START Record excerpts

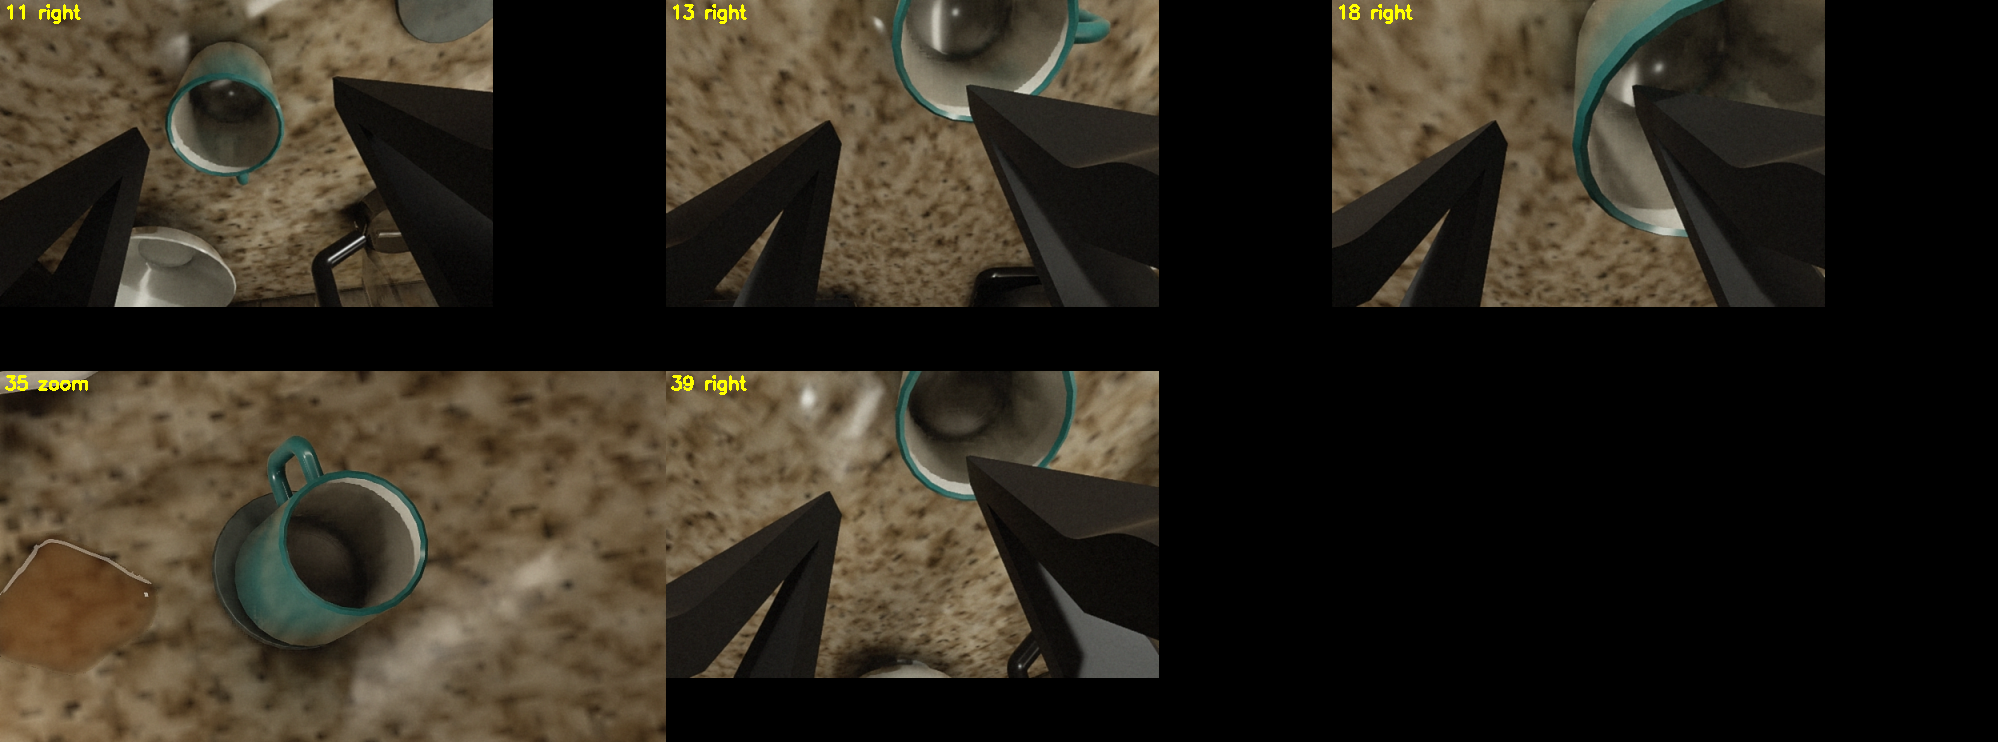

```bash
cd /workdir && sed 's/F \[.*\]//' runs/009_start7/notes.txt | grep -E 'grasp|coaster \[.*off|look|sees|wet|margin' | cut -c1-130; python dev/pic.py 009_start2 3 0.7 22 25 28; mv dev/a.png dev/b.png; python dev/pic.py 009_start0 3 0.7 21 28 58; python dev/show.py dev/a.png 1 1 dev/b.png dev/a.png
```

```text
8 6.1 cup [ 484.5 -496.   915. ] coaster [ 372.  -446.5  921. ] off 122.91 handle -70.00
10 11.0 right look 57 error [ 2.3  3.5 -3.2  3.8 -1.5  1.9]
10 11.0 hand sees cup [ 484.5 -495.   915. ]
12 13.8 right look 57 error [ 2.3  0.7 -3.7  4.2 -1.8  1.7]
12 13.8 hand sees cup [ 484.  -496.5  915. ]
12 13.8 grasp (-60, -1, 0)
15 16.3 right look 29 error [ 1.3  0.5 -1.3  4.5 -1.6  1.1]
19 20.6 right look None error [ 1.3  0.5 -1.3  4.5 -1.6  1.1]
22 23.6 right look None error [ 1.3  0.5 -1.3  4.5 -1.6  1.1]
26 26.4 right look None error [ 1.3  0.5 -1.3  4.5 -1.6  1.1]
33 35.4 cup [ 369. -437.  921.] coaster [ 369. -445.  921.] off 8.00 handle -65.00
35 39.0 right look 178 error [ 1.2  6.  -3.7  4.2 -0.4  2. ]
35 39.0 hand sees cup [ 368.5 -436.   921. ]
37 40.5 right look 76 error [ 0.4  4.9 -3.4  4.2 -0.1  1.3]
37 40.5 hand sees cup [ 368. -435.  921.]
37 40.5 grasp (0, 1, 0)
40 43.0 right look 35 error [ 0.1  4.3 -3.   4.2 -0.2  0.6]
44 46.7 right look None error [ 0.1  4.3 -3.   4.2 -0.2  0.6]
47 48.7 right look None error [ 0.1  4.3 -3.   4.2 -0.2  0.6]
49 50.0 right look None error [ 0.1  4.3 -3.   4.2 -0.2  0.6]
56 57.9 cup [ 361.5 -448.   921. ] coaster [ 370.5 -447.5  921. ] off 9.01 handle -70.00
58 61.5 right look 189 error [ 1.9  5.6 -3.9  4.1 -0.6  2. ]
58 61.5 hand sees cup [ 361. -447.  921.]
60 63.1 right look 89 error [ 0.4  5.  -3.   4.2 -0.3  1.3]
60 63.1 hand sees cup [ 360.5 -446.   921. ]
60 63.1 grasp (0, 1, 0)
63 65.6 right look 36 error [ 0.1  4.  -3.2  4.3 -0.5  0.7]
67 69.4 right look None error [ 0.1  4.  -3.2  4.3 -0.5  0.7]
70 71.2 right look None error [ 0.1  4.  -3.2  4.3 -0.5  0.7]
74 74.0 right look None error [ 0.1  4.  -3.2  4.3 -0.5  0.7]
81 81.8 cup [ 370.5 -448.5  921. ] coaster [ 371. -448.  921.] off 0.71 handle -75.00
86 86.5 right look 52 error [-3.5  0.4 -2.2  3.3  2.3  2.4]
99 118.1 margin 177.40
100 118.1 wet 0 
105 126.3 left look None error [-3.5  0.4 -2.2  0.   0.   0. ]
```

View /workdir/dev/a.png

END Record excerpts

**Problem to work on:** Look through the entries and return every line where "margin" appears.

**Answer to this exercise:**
cd /workdir && sed 's/F \[.*\]//' runs/009_start7/notes.txt | grep -E 'grasp|coaster \[.*off|look|sees|wet|margin' | cut -c1-130; python dev/pic.py 009_start2 3 0.7 22 25 28; mv dev/a.png dev/b.png; python dev/pic.py 009_start0 3 0.7 21 28 58; python dev/show.py dev/a.png 1 1 dev/b.png dev/a.png
99 118.1 margin 177.40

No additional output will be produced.